Тут она повернулась, чувствуя, как разрывается ее сердце, взяла отца за руку и ушла, оставив Лахлана в гордом одиночестве.

Глава 27

Дорогой кузен! Я готова договориться о перемирии между нами, если вы согласитесь со мной по одному вопросу. Мужчина, охотящийся за состоятельной женой, с самого начала должен признаться, в каком положении находится. В таком случае ни одна женщина не сможет обвинить его в предательстве. Наверняка вы не станете возражать, что наиболее удачные браки основаны на честности.

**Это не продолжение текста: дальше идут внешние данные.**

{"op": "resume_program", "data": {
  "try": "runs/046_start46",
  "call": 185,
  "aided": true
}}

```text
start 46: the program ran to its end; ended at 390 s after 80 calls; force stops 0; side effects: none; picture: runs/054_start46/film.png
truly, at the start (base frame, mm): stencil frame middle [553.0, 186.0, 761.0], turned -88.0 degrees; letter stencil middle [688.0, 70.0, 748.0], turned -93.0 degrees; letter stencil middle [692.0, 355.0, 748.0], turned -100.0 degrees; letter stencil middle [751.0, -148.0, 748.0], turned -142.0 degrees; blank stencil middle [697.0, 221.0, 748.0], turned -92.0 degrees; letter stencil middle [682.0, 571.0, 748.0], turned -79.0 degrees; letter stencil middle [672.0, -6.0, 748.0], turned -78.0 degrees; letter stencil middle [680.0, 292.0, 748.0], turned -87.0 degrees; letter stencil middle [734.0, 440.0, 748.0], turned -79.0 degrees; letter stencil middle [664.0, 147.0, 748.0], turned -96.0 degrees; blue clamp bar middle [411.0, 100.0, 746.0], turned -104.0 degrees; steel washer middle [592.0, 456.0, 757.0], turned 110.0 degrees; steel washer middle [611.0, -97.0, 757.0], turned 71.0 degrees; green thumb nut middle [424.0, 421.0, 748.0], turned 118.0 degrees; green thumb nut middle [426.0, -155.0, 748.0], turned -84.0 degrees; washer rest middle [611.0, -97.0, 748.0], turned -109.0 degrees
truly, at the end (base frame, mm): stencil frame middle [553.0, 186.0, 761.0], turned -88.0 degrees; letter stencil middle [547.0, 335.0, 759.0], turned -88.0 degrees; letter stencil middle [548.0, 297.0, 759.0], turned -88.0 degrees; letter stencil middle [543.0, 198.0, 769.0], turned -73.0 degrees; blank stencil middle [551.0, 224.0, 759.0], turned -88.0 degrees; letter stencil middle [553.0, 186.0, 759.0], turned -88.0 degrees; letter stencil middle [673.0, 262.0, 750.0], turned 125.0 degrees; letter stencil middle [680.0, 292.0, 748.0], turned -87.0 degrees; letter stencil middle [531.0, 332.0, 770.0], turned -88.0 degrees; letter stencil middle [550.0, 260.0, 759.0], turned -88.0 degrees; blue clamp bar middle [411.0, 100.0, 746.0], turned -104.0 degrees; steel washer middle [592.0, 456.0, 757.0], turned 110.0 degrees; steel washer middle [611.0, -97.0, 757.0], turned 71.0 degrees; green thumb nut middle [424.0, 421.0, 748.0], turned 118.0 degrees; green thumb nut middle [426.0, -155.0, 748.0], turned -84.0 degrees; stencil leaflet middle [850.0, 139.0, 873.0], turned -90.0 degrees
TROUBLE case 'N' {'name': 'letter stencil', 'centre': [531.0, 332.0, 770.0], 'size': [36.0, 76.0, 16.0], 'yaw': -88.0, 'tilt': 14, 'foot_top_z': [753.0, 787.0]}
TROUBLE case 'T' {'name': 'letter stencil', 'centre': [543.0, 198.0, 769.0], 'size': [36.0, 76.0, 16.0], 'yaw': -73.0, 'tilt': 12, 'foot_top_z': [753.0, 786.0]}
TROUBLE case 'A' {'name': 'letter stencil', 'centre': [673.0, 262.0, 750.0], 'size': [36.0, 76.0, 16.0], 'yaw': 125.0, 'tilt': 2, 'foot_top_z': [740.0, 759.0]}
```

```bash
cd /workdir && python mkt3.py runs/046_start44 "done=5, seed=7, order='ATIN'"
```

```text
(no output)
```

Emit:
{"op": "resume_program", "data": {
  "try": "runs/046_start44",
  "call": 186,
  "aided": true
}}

Ваша родственница Шарлотта.


Свой первый день в разлуке с Венецией Лахлан провел в полном оцепенении. Он проверил работу винокурен, а потом отправился в Дингуолл, чтобы оповестить народ о том, что он не погиб. Его малоубедительный рассказ о том, будто ему пришлось «оставаться мертвым», пока люди Шотландского Мстителя еще представляли опасность, был принят с пониманием. Все были так искренне рады его возвращению, что даже не пытались докопаться, как это произошло.

Хоть кто-то не был на него зол. Члены его клана кипели от ярости, потому что Лахлан не потребовал от Дунканнона денег. Они не понимали, что произошло на самом деле, а он не собирался их просвещать. Дунканнон заслуживал того, чтобы его семейная тайна не получила широкой огласки.

Мама тоже этого заслуживала. Лахлана передергивало каждый раз, когда он представлял себе, какое, должно быть, она испытала унижение, узнав, что ее покойный муж затащил в постель ее ближайшую подругу. Лахлан не знал, как ее утешить.

Да она бы ему и не позволила. Отказываясь говорить с ним, она расхаживала по дому, сетуя на то, что с ними нет Венеции, которая всегда готова помочь. Теперь мать называла его не иначе, как «мой сын идиот», и настолько часто, что это начинало ему надоедать.

Уж мама, не в пример остальным, могла бы его понять. Разве Венеция не заслуживает лучшей жизни? Неужели ей будет хорошо здесь, в Шотландском нагорье, в нищете, в отрыве от своей семьи?

Чувство вины с новой силой охватило его. Одно дело слушать, как Венеция говорит о стареющем больном отце, и совсем другое – видеть, как она взволнованно возле него хлопочет. Они нужны друг другу. Девушка действительно заслуживает лучшего, чем быть прикованной к мерзавцу, который вырвал ее из семьи.

Не важно, что она, судя по всему, с этим не согласна. Со временем она поймет. Было бы эгоистично с его стороны удерживать ее здесь. Какое имеет значение, что при одной мысли о том, что она покинет Россшир и больше никогда не вернется в эти края, его сердце разрывается на куски? Позволить ей уехать – значит поступить правильно.

В ту ночь он долго не мог уснуть. А утром он проснулся с мыслью, что остается всего один день до отъезда Венеции в Лондон. Помоги ему Бог.

Лахлан оделся и отправился искать мать.

– Мне нужно, чтобы ты съездила в Брейдмур, к Венеции.

Мать удивленно посмотрела на него.

– Ты должна попросить ее написать тебе из Лондона, если выяснится, что она беременна.

Леди Росс скрестила на груди руки.

– С какой стати я должна это делать?

– А с такой, что речь идет о твоем внуке! Наверняка тебе будет интересна его судьба.

– Да, но ты лишил меня права заботиться о младенце, когда отказался признать ваш брак законным.

Лахлан хмуро посмотрел на мать:

– Ты прекрасно знаешь, что я спал с Венецией в ту ночь, когда мы произнесли клятвы. Многие слуги наверняка видели, как она утром выходила из моей спальни. И конечно же, они тебе об этом рассказали.